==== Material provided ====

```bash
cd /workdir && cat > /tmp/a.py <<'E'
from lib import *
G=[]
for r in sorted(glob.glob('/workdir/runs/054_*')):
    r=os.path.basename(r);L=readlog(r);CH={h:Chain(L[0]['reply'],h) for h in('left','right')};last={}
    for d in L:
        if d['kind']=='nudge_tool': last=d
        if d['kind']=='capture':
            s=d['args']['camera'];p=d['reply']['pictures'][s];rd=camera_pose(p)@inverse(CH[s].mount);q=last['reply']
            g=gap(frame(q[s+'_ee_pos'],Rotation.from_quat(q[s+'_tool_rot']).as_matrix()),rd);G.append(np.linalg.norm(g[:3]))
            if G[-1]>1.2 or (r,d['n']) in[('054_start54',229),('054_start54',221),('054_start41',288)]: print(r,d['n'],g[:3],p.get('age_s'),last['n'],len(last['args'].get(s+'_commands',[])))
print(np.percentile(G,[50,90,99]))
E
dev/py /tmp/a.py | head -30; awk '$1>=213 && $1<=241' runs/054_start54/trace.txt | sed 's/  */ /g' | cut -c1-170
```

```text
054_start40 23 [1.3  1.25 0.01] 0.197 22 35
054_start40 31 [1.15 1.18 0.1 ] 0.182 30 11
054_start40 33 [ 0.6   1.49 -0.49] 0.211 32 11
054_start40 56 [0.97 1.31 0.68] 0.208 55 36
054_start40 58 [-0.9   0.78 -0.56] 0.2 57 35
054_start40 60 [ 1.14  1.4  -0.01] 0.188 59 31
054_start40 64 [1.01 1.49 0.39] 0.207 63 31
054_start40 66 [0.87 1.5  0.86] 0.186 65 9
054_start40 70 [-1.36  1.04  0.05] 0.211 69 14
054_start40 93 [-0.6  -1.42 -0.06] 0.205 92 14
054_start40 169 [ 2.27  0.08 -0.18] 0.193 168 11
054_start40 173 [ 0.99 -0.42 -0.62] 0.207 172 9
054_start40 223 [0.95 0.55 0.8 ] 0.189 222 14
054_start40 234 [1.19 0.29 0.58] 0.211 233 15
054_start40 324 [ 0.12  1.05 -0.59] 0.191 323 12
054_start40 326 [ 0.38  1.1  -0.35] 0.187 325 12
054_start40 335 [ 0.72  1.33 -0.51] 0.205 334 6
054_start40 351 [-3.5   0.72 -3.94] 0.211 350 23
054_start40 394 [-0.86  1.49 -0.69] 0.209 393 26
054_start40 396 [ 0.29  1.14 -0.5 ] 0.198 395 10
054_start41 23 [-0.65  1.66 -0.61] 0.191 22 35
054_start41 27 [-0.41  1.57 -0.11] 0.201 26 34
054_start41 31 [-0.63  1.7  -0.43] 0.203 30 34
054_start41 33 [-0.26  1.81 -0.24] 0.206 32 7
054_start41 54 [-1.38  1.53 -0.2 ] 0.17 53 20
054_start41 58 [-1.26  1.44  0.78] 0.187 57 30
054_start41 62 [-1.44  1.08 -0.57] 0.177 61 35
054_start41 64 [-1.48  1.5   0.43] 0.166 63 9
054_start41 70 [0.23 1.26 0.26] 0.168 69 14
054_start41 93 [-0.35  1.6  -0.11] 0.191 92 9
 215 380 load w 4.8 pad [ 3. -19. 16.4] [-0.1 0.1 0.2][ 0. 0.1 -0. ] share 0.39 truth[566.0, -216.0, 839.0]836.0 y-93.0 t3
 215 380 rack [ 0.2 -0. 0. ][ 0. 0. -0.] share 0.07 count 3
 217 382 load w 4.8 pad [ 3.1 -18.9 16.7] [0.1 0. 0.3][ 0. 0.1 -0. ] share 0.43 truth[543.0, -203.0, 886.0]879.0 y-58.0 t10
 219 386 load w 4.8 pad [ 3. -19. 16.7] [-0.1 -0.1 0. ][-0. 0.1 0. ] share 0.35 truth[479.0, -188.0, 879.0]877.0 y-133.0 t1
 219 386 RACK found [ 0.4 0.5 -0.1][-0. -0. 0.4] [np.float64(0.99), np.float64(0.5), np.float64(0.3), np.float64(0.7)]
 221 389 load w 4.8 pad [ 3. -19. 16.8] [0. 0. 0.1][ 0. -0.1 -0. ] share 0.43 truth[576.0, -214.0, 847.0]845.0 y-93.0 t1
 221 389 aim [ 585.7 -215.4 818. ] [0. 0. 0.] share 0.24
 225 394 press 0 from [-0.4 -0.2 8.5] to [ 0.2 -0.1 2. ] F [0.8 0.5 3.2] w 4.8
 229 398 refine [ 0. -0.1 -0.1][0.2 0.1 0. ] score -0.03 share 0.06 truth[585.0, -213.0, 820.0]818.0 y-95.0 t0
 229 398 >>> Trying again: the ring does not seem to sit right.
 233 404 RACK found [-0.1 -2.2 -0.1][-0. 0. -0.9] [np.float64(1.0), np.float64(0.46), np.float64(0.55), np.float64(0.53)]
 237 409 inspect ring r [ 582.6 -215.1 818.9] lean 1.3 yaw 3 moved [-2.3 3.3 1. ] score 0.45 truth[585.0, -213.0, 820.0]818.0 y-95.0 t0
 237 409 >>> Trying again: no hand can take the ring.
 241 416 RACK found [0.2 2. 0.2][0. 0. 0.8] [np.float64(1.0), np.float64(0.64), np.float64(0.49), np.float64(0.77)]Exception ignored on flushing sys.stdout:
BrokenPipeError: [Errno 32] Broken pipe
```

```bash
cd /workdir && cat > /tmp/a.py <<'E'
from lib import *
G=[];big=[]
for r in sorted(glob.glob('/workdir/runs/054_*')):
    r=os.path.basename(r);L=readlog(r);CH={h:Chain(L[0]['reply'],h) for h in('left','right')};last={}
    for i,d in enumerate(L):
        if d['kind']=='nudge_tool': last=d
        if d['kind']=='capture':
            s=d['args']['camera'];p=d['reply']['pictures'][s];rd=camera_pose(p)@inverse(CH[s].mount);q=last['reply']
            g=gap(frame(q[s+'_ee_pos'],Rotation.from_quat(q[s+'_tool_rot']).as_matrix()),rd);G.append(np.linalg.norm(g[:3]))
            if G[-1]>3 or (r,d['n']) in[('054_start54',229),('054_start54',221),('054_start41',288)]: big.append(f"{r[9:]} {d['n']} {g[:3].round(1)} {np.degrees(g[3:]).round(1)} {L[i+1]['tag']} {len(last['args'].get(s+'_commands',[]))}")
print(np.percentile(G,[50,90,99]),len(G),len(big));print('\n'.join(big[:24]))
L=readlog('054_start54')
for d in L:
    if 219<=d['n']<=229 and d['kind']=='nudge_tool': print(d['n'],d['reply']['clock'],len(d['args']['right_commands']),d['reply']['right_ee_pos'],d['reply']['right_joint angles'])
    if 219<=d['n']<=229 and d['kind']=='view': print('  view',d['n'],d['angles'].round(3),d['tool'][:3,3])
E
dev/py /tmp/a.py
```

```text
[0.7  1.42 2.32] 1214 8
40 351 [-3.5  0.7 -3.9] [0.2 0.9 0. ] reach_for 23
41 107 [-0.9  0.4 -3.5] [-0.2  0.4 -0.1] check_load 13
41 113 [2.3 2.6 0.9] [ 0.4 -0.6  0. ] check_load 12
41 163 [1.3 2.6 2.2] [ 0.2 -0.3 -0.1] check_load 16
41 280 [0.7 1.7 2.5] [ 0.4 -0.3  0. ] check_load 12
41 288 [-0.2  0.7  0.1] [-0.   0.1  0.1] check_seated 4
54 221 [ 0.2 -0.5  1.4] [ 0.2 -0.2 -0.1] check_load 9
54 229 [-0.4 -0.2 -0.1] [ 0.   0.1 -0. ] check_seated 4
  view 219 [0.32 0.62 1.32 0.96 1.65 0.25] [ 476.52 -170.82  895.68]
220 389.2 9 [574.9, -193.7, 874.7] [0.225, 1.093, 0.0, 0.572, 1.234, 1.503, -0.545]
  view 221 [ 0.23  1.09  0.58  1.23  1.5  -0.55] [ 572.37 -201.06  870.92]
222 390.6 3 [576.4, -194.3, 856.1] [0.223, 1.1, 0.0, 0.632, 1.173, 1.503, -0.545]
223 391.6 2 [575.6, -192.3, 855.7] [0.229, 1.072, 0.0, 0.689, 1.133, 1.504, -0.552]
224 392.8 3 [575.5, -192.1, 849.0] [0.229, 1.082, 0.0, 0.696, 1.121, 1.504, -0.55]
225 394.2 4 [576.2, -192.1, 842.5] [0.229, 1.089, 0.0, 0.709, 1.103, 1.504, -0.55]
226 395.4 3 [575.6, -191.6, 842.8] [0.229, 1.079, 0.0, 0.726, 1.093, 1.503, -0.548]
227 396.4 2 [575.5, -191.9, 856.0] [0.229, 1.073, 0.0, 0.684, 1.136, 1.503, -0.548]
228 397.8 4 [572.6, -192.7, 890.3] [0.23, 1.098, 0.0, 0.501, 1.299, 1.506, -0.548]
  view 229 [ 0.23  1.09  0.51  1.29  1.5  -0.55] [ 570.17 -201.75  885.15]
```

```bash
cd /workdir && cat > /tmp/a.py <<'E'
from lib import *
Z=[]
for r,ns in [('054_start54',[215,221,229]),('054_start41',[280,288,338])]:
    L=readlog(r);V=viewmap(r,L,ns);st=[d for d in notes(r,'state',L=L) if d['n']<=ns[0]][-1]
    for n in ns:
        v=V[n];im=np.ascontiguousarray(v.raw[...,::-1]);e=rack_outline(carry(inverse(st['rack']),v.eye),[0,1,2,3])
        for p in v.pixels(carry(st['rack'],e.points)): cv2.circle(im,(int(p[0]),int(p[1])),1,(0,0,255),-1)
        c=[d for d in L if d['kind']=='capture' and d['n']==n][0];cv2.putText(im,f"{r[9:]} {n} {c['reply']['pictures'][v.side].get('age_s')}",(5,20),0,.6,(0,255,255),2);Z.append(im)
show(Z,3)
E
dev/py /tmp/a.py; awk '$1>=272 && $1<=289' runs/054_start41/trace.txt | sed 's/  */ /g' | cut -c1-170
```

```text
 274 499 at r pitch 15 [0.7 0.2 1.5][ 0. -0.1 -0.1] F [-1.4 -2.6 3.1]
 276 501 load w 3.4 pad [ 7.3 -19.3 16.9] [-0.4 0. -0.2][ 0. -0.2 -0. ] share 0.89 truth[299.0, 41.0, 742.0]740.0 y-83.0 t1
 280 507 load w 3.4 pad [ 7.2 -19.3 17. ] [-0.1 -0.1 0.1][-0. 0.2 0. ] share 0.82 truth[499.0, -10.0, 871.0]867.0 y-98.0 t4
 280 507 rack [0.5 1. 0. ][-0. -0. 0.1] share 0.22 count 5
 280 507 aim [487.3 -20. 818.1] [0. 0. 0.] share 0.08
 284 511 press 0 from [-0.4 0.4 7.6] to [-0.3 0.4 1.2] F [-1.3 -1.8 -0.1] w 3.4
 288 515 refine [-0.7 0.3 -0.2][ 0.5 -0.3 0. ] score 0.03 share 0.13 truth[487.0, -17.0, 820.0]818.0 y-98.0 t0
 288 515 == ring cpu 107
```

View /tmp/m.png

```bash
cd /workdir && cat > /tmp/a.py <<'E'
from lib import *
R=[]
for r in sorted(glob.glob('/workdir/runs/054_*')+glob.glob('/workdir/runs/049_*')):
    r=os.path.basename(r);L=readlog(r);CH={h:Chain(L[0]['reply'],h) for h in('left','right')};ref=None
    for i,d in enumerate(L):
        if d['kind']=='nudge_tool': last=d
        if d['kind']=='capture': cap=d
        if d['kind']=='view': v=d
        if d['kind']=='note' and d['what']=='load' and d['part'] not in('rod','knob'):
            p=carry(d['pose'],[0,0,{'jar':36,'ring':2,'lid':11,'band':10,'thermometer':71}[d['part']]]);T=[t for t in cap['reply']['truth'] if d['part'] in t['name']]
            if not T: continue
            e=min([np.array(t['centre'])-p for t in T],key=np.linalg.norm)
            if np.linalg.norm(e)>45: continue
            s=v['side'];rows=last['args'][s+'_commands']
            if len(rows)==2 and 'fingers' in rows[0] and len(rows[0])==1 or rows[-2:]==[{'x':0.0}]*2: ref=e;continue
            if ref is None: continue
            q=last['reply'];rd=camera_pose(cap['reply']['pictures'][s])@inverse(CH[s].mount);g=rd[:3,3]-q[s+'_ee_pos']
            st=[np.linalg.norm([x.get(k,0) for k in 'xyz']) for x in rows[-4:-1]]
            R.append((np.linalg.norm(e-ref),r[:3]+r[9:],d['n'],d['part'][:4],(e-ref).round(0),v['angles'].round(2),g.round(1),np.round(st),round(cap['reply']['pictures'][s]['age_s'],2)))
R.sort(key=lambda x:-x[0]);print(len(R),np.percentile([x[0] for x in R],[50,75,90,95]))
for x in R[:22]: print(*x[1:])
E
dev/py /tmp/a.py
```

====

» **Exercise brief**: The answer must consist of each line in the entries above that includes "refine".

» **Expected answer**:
 229 398 refine [ 0. -0.1 -0.1][0.2 0.1 0. ] score -0.03 share 0.06 truth[585.0, -213.0, 820.0]818.0 y-95.0 t0
 288 515 refine [-0.7 0.3 -0.2][ 0.5 -0.3 0. ] score 0.03 share 0.13 truth[487.0, -17.0, 820.0]818.0 y-98.0 t0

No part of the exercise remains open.